3. 理由をジェスチャーなどをしながら伝える
どうしても嫌いなものを口にいれてくれない場合は、「これを食べると元気になれるからママと一緒に食べてみない?」とジェスチャーをつけながら伝えてみます。実際にママがその食材を食べてみてもいいでしょう。
無理に嫌いな食材を食べさせても、それがかえって嫌な思い出になってしまうので無理強いはやめましょう。
4. 「もうごちそうさまだね」と食事をきりあげる
遊び食べ・歩き食べのときと同様に、最後は「ごちそうさま」と言って、食事をさげます。ご飯を食べている様子がなければ、15分を目安にして食事をきりあげましょう。
しつけの前にできる食事の工夫
ここまではしつけの方法をまとめてきましたが、お子さんにしつけをする前にこちらが工夫をすることで解決できることはないか確認してみてください。工夫をすることで子どもが上手にご飯を食べてくれたら、ママもハッピーですよね。
簡単にできそうな工夫は何?
実は、少し環境を整えてあげたり食事に簡単な工夫をすることで、これまで困っていた行動が解決することもあります。次の中から出来そうなことがあれば、さっそく取り入れましょう。
遊び食べをする子の場合
遊び食べは学習の第一歩ですが、あきらかに食べていない場合はしつけが必要です。でも、その前に集中して食事ができる環境を作ることが大切です。
- おもちゃは食事の場所から見えないところにしまう
- テレビはつけない
- 食事の前のむやみにおやつをあげない(空腹が最大のスパイス!)
好き嫌いをする子の場合
好き嫌いをするのは五感が発達している1歳半くらいの子どもにはあって当然のことです。大切なのは、無理やり嫌いなものを食べさせることではなく、好き嫌いを克服するいろいろな方法を提示してあげることではないでしょうか。
- 食べやすい大きさ・かたさに調理する
- 見た目をいろどり良く盛り付ける
- 嫌いな食材に触れさせる機会をつくる(お料理をしているところを見せたり、買い物をして食品そのものにふれさせてみる)

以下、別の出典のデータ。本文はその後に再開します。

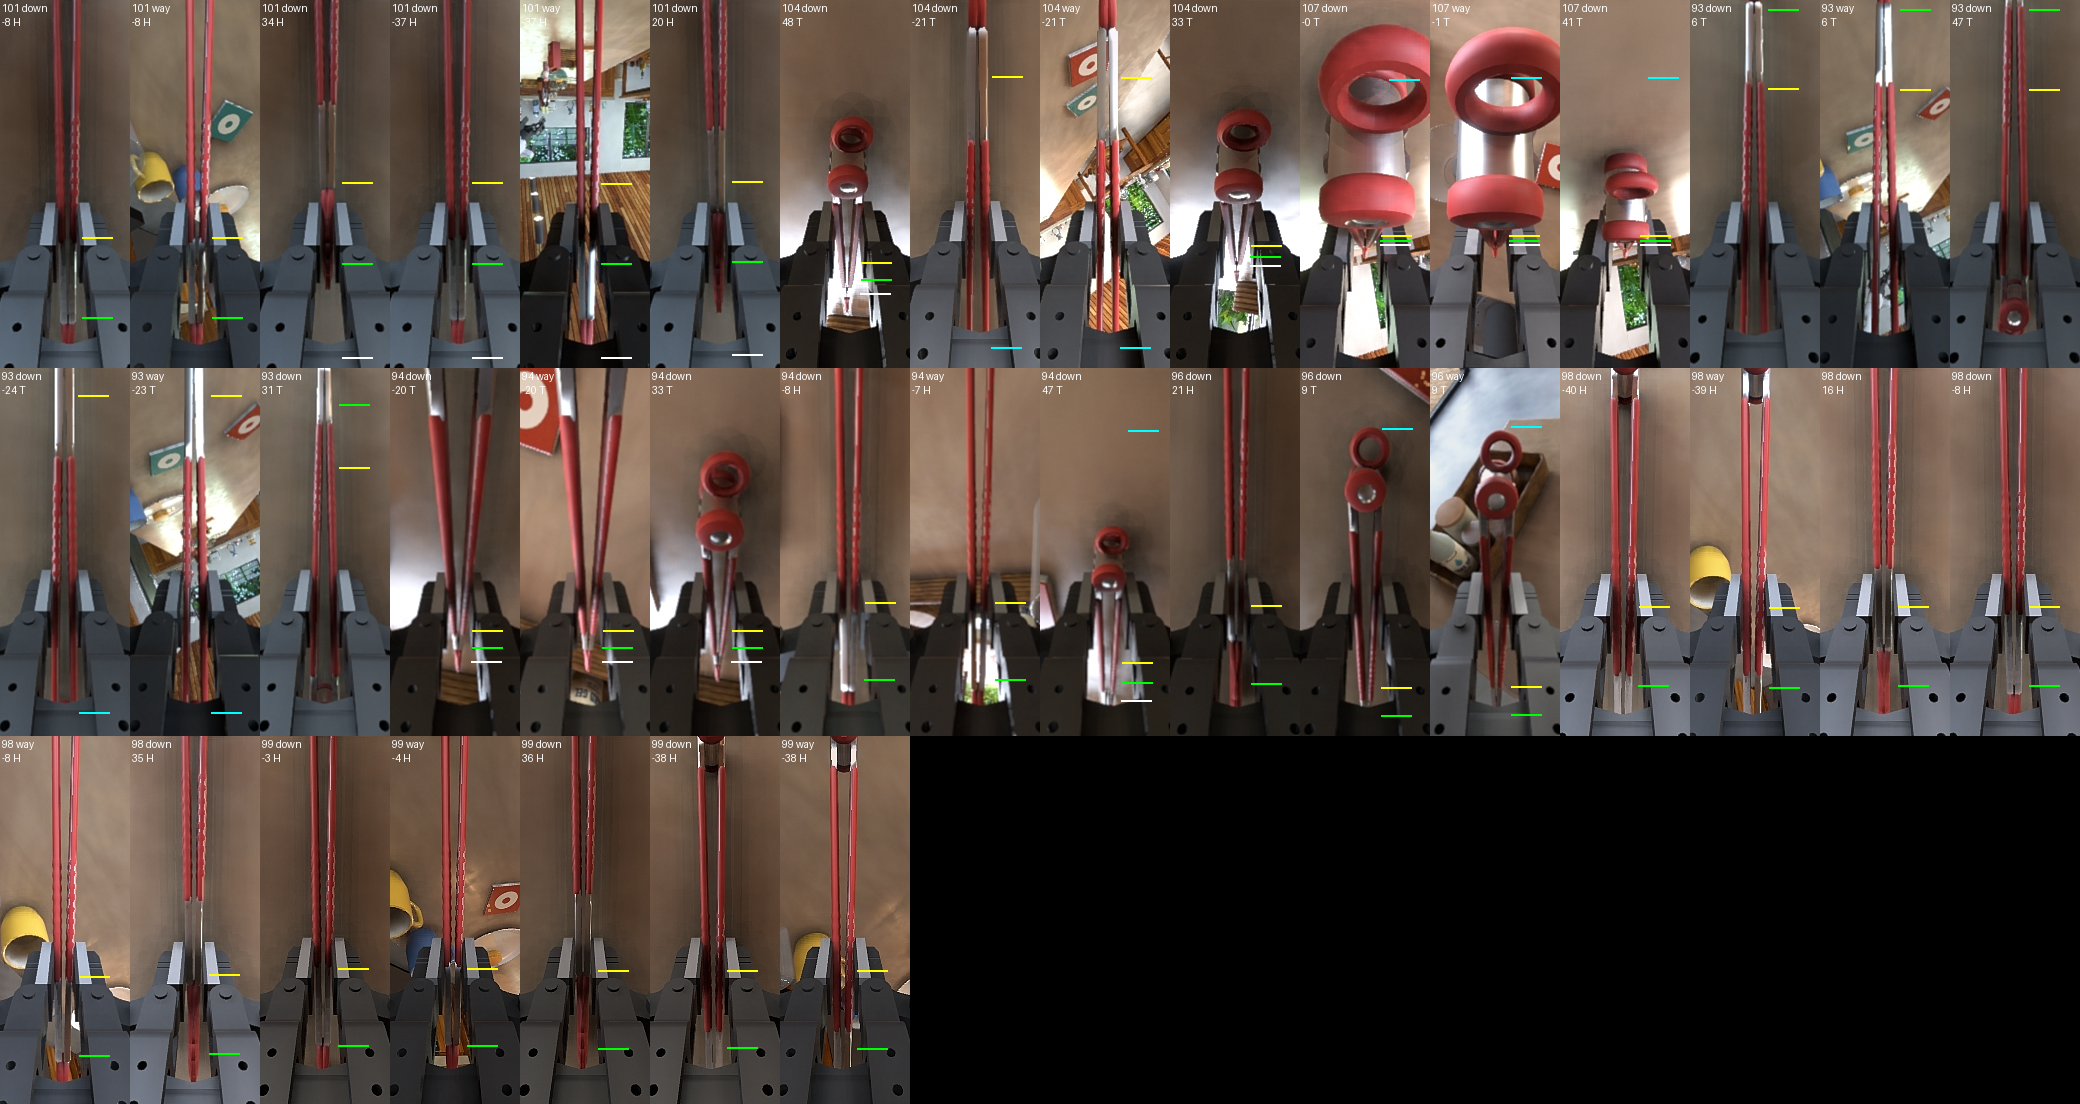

- 食事の前のむやみにおやつをあげない(空腹が最大のスパイス!)
歩き食べをする子の場合
歩けるようになり好奇心旺盛な時期ですから、歩き食べはよく起こることです。歩き食べの場合も、食事に集中できる環境を整えてあげましょう。
- おもちゃは食事の場所から見えないところにしまう
- 食事の前のむやみにおやつをあげない(空腹が最大のスパイス!)
- 子どもが簡単に抜け出せない椅子を選ぶ(ハイチェアやベルト付きのローチェアなど)
まとめ
一歳半でも食事のしつけは必要です。ただし、むやみに叱ることだけがしつけではありません。理由を説明しながら叱り、良い行いをしたときは思い切り褒めてあげましょう。大切なのは、正しい方法を守ってしつけをすることです。
しつけには根気がいりますが、大切なのは繰り返し伝え続けることです。一人だけで抱え込まずに、周囲の家族と協力しながら行いましょう。正しいしつけで楽しい食事がとれるとみんながハッピーですね。